With the studies carried out in both the framework of the INDEMARES project and other previous studies, we can confirm that the coastal strip and the shelf of the Cap de Creus area has one of the highest levels of biological diversity in the Mediterranean. The general causes of this phenomenon of high diversity have been known for some time and are related to both high biological production, with a continued and intense hydrodynamism, to seasonal mixing of surface and deep waters and a big variety of geomorphologic structures on the seabed that provide a great diversity of habitats.
The new habitats associated to the concentration of species that have been discovered and studied during the last campaign, after prospecting new areas we had not worked on before, corroborate both the diversity of habitats and species in the area.

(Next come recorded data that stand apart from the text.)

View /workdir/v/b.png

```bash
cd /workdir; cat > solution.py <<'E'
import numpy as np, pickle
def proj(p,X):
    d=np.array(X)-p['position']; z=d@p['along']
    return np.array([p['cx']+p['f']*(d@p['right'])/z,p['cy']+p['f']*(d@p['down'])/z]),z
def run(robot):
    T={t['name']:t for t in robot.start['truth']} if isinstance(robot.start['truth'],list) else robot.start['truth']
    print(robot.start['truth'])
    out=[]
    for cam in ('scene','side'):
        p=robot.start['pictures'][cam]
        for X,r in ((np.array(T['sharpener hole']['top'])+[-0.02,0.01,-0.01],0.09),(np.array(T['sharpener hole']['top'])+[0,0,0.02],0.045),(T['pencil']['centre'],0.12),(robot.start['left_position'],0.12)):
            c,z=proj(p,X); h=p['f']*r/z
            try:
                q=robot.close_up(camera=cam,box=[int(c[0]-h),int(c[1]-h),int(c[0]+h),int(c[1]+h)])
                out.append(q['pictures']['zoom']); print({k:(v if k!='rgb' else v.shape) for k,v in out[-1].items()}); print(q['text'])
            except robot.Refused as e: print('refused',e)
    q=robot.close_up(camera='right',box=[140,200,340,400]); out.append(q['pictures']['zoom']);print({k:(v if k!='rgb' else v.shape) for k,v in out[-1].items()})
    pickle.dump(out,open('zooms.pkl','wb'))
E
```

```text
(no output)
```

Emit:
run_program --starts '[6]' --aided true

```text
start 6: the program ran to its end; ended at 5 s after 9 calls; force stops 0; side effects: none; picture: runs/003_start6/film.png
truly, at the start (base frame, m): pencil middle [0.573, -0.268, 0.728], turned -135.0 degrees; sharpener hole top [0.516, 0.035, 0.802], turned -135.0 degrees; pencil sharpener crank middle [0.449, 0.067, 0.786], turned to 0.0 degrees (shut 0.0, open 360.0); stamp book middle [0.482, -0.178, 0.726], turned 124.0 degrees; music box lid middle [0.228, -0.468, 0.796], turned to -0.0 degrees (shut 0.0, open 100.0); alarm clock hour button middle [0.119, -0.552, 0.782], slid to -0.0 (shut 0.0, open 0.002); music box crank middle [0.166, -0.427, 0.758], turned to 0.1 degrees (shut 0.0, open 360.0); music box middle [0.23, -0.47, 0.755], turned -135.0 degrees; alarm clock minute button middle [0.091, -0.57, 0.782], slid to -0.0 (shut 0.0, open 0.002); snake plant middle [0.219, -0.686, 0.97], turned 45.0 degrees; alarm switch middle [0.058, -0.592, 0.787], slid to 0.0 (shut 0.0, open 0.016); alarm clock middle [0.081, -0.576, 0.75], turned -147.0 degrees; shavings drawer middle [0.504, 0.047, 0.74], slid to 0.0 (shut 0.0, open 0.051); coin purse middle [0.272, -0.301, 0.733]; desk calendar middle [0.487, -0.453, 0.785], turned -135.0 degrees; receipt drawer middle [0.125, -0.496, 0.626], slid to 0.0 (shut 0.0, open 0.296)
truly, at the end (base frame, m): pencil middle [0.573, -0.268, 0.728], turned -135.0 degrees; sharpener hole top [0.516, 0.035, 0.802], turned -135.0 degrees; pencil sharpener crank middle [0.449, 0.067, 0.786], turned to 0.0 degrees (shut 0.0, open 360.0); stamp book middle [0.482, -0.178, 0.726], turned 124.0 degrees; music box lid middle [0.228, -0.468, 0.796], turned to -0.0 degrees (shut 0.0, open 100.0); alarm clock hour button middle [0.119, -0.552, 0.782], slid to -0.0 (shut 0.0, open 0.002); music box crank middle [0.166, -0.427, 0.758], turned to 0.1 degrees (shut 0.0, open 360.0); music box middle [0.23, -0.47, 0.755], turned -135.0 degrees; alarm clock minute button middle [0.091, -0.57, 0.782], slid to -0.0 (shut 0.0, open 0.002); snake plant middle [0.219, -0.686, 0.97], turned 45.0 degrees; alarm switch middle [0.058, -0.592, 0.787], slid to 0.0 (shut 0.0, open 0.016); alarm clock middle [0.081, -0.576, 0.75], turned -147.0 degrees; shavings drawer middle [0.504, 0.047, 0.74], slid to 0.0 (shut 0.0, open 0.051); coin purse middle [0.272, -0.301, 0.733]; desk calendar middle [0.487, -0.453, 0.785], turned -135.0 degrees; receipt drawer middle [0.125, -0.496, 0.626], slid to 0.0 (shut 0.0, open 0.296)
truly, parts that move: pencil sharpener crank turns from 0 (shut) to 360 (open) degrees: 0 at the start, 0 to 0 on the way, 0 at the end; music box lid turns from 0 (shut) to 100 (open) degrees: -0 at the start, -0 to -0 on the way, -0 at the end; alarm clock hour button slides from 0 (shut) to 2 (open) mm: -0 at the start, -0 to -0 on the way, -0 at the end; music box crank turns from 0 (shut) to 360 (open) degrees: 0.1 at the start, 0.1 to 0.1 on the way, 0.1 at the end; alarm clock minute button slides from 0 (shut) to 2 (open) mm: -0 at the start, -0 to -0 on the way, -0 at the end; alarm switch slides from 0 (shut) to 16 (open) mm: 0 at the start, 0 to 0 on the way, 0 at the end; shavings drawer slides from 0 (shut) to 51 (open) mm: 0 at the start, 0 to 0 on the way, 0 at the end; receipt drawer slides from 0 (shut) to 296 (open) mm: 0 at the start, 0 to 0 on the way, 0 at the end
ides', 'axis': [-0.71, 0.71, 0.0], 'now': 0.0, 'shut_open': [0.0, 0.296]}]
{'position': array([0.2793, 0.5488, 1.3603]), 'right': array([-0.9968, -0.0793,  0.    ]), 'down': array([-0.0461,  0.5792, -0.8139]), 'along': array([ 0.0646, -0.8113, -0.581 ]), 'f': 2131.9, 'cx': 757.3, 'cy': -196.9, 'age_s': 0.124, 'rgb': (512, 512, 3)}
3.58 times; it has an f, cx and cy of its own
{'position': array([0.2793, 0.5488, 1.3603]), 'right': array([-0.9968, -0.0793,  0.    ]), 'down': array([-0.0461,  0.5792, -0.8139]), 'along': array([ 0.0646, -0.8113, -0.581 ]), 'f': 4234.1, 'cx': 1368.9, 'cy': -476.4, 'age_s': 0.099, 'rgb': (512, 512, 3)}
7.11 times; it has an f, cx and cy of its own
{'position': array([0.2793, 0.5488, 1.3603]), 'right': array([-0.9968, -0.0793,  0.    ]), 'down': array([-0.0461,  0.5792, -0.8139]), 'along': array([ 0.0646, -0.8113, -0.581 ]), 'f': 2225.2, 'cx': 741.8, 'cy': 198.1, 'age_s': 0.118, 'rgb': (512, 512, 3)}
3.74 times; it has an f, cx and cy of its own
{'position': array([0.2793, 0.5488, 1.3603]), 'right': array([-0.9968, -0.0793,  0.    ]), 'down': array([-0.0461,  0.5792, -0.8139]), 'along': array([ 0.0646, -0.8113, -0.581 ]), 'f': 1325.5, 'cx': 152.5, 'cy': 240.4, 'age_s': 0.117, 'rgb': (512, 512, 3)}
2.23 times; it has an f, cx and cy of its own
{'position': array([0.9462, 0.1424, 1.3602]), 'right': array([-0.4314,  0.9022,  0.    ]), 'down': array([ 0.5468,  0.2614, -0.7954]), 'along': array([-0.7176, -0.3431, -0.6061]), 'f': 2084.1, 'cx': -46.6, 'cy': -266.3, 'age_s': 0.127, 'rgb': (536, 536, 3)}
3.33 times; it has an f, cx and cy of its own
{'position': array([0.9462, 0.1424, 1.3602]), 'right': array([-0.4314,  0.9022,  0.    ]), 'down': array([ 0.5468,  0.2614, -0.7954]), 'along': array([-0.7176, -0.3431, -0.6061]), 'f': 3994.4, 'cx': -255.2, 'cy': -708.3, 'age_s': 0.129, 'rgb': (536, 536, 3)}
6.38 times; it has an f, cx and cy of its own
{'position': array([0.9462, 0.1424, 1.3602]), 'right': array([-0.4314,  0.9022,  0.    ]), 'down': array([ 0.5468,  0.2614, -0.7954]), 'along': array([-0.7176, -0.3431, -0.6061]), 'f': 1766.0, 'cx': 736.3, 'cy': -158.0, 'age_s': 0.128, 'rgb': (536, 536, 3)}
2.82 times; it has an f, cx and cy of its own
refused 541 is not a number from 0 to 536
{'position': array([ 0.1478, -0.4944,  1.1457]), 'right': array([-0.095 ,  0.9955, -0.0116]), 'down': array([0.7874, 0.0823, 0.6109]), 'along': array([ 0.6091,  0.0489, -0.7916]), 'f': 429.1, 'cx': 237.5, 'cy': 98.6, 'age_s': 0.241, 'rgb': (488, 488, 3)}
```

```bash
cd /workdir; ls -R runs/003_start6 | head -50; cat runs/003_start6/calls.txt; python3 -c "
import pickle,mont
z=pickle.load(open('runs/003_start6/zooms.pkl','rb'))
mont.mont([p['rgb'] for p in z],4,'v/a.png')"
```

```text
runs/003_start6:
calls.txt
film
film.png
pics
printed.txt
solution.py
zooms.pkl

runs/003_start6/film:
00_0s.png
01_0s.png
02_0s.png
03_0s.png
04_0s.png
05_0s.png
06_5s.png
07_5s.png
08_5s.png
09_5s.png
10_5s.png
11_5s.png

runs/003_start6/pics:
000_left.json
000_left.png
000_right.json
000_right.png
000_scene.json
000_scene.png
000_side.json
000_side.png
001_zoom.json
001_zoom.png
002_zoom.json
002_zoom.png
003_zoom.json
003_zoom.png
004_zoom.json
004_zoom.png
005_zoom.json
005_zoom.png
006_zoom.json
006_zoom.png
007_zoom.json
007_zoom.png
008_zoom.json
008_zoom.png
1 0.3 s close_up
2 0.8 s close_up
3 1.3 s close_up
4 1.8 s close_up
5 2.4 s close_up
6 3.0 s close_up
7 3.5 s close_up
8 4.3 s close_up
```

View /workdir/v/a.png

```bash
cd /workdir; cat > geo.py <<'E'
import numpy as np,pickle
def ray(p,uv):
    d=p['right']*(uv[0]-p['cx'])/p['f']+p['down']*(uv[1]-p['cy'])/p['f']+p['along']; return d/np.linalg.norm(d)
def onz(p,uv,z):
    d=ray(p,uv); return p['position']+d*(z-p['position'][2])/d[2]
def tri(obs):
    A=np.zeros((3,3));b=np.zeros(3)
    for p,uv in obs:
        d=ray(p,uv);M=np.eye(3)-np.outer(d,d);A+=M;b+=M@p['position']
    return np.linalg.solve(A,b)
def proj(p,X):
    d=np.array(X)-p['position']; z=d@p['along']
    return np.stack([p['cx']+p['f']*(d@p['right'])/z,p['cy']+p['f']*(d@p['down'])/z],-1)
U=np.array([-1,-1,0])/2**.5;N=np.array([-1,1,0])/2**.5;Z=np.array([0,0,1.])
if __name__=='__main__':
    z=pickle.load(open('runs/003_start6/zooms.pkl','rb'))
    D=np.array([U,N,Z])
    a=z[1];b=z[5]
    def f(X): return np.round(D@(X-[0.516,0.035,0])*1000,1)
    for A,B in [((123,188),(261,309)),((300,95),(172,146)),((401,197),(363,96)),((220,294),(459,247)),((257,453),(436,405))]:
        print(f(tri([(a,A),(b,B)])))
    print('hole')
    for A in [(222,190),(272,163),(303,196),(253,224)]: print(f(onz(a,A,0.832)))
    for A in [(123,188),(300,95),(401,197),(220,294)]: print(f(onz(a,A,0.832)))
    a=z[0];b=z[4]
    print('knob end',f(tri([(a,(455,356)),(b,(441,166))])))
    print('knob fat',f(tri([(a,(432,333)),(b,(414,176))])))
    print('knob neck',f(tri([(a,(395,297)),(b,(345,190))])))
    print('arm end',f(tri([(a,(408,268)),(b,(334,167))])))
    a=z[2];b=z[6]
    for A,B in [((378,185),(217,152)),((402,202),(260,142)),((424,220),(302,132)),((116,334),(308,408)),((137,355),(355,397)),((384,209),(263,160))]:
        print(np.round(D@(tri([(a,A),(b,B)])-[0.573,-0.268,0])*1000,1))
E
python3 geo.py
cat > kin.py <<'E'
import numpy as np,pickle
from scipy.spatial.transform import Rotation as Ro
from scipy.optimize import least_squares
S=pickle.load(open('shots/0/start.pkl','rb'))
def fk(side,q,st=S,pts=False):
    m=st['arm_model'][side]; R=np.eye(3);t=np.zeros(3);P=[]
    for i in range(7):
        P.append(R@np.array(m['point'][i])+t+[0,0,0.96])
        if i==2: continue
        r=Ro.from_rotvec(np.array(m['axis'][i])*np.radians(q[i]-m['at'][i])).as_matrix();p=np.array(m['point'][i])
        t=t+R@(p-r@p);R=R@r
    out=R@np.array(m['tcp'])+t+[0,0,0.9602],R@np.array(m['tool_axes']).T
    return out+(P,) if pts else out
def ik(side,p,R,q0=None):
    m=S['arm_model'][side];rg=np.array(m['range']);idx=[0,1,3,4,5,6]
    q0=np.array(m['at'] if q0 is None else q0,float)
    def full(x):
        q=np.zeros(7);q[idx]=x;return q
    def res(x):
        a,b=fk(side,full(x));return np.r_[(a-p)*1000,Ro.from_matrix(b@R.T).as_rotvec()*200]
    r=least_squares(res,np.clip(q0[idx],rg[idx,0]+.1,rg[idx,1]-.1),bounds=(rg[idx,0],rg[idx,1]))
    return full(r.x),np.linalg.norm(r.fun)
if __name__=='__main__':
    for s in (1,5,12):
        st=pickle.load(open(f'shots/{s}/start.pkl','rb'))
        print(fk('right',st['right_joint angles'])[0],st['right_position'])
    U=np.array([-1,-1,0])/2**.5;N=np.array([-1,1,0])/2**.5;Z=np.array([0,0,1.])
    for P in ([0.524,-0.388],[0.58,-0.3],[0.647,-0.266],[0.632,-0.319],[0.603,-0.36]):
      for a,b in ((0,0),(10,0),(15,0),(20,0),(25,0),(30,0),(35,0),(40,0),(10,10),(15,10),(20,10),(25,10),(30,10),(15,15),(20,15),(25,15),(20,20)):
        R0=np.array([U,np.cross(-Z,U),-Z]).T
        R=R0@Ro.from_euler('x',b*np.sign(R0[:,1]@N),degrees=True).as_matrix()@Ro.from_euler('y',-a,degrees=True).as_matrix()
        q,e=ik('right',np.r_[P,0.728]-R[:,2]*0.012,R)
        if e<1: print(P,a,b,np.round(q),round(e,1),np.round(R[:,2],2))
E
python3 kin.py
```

The study that is being carried out in the sphere of the INDEMARES project the extraordinary collaboration of several of the leading experts in Mediterranean biodiversity. Leading scientists such as Iosune Uriz, Mikel Zabala, Pablo J. López, Ana Sabatés, Rafael Sardá, Montserrat Ramón, Pere Abelló and Teresa Madurell, guarantee the outcome of the identifications of the samples and an objective and exhaustive approximation of the area’s biodiversity.